As described above, the present invention includes a sealing device that is in sliding contact with both surfaces of a rotating cylindrical core to seal between two fluids that participate in heat exchange, and the sealing device is in sliding contact with the core. A rotary heat storage device comprising a sealing member, a holder for the sealing member, and a sealing plate provided between the holder and a casing, and configured to press the sealing member against the core due to a pressure difference between the two fluids. In the type heat exchanger,
The sealing plate is formed of a highly flexible annular flat foil-like membrane, and a gap is provided between the outer end of the annular flat foil membrane attached to the casing and the outer end thereof. The elastic body is sandwiched between a foil-shaped elastic body and a pressure transmitting surface of the holder together with a spacer provided, and the elastic body is brought into surface contact with the outer end of the membrane body while its elastic force is Since the outer end portion is pressed against the pressure receiving and transmitting surface, the pressure difference of the fluid is not only transmitted as a uniform pressing force to the pressure transmitting surface of the seal sliding member holder via the membrane body, but also Since the holding structure at the outer peripheral edge of the membrane body does not restrict the degree of freedom in the plane direction, leakage from the entire sealing device can be controlled through this membrane body regardless of the deformation of the membrane body. .

Furthermore, the leakage path at the outer peripheral end of the membrane bypasses the two overlapping pressing surfaces, thereby increasing the leakage control effect in this area.

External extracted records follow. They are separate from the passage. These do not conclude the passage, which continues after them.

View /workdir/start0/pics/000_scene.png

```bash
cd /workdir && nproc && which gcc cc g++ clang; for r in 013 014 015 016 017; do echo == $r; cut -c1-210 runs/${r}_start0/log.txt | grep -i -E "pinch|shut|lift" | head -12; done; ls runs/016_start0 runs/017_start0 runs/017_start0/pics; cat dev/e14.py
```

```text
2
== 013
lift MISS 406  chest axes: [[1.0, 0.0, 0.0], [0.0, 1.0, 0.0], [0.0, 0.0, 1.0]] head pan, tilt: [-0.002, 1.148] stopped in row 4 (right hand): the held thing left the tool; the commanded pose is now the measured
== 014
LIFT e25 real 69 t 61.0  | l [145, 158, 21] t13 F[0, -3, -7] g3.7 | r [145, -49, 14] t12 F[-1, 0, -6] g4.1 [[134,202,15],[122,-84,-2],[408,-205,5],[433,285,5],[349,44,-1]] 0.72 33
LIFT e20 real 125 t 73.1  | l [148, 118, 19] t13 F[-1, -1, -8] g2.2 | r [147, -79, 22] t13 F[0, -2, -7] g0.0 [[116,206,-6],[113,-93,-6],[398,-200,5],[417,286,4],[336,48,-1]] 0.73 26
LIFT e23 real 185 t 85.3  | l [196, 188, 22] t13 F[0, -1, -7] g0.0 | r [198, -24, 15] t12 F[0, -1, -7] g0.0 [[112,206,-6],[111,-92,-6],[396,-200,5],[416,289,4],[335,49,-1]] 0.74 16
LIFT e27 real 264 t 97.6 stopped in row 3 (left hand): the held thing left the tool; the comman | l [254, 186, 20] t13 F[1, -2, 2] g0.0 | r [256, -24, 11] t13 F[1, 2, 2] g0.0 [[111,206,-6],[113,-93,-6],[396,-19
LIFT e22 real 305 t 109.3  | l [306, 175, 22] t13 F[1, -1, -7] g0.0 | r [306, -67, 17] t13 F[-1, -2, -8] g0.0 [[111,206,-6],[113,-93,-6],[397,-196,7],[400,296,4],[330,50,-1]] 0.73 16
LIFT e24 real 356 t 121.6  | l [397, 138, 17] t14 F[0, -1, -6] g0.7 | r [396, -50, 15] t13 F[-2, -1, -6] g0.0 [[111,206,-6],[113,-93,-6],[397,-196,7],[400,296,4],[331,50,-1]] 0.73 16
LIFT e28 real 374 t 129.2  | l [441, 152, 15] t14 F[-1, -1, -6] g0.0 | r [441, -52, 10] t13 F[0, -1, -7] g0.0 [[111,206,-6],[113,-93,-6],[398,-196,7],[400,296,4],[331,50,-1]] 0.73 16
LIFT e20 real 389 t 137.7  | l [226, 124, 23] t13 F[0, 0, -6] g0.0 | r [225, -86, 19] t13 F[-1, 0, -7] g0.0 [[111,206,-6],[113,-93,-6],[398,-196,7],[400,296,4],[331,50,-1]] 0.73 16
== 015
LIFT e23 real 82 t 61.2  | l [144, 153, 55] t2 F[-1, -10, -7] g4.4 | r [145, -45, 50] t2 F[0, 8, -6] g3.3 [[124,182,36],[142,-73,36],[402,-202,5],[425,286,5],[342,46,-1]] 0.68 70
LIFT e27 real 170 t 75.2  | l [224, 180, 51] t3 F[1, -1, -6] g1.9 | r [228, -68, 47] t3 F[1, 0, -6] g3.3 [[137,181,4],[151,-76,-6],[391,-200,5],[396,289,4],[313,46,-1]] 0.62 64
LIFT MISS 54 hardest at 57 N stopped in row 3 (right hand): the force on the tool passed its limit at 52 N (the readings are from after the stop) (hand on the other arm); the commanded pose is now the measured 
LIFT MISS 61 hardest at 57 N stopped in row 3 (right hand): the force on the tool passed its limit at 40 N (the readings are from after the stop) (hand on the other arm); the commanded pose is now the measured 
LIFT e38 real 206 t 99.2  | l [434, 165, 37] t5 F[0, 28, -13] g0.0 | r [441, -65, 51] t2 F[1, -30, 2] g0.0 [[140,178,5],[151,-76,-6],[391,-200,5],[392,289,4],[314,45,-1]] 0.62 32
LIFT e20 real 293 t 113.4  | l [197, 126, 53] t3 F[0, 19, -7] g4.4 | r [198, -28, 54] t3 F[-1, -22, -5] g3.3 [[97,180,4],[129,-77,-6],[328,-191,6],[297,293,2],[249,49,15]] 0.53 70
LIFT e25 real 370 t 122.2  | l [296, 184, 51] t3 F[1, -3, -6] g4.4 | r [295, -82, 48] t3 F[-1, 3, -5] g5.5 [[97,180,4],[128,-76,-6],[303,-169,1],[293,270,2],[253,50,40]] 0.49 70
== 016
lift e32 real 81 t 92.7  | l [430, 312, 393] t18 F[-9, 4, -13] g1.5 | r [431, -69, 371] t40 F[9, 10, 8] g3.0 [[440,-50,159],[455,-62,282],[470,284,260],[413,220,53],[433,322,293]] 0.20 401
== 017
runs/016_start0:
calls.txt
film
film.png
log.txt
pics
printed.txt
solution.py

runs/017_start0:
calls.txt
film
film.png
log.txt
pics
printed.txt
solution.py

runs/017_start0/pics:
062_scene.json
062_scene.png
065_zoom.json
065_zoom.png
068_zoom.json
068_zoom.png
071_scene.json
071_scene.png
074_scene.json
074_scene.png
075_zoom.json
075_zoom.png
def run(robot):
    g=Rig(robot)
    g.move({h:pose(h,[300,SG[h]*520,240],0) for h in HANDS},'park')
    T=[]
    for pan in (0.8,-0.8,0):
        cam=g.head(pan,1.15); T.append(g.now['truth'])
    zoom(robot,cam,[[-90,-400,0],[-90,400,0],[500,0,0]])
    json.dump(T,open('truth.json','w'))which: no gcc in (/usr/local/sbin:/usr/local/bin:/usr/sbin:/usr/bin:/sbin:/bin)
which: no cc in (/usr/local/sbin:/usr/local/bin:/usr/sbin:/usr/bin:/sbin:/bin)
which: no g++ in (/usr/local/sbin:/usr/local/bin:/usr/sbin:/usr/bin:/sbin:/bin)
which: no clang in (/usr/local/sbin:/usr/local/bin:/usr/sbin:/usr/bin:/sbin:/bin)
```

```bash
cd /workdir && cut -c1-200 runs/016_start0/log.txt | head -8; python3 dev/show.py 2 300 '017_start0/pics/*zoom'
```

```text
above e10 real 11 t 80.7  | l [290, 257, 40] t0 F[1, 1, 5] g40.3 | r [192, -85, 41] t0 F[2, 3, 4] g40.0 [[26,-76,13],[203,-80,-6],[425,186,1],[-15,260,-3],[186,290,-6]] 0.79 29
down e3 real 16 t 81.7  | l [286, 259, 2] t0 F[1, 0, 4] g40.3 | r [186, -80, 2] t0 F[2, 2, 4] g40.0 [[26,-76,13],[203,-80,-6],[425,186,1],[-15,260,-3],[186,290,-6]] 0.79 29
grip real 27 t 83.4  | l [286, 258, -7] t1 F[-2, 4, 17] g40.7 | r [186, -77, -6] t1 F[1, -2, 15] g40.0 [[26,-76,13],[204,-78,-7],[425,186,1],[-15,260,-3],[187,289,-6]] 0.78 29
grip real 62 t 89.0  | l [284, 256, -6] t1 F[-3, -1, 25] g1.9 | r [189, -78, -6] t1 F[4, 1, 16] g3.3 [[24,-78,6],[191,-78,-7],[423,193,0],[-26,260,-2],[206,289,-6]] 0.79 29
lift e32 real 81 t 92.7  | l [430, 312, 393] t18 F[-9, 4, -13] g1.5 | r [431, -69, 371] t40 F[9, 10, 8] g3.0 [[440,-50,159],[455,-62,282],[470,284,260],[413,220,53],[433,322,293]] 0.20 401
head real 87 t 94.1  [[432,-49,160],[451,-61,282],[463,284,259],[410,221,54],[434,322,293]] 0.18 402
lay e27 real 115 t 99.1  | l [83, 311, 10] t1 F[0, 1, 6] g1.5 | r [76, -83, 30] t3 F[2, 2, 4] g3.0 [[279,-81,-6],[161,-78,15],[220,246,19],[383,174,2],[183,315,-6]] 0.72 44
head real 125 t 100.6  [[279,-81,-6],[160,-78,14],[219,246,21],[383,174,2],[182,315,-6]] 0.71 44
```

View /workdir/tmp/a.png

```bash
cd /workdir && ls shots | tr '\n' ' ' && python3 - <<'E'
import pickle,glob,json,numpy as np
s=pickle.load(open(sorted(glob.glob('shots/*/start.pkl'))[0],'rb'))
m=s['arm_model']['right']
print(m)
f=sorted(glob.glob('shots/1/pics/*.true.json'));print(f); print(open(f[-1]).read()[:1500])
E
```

[Brief explanation of drawings]

Figure 1 is a cross-sectional view schematically showing an example of the configuration of a conventional rotary regenerative heat exchanger, Figure 2A is a cross-sectional view showing an example of the configuration of its sealing device, and Figure 2B is Figure 2A. FIG. 3 is a cross-sectional view showing the structure of a sealing device according to another embodiment of the present invention. 1... Core, 1A... Channel, 1B... Sliding surface,
2...Ring gear, 3...Gas passage, 4...Exhaust passage, 5, 6...Air passage, 7A, 7B, 9A,
9B... Seal member, 8... Spring, 10...
...Casing, 20...Space, 21...Exhaust passage, 22...Thin plate, 23...Plate, 22A,
23A...slit, 22B...peripheral end, 24...
...Casing, 25...Spacer, 26...Bolt, 27...Sealing member, 28...Holder, 33
...Membrane body holder, 34...Duct, 35...Membrane body fixing plate, 36...Holder, 37...Retainer, 4
2... Membrane body, 42B... End, 43... Pressure receiving plate, 44... Elastic body, 45... Bolt, 46...
…Spacer.

Claims (1)

[Claims] 1. A sealing device that is in sliding contact with both sides of a rotating cylindrical core and seals between two fluids that participate in heat exchange, and the sealing device includes a sealing member that is in sliding contact with the core, a holder for the sealing member, and the holder. and a sealing plate provided between the sealing plate and the casing, in which the sealing member is pressed against the core by a pressure difference between the two fluids. It is formed of a highly flexible, annular, flat foil-like membrane body, and a gap is provided between the outer end of the annular, flat foil-like membrane attached to the casing, and the outer end thereof. The elastic body is sandwiched between a foil-shaped elastic body and a pressure transmitting surface of the holder together with a spacer, and while the elastic body is brought into surface contact with the outer end of the membrane body, its elastic force is applied to the outer end. A rotary regenerative heat exchanger, characterized in that: is pressed against the pressure receiving and transmitting surface.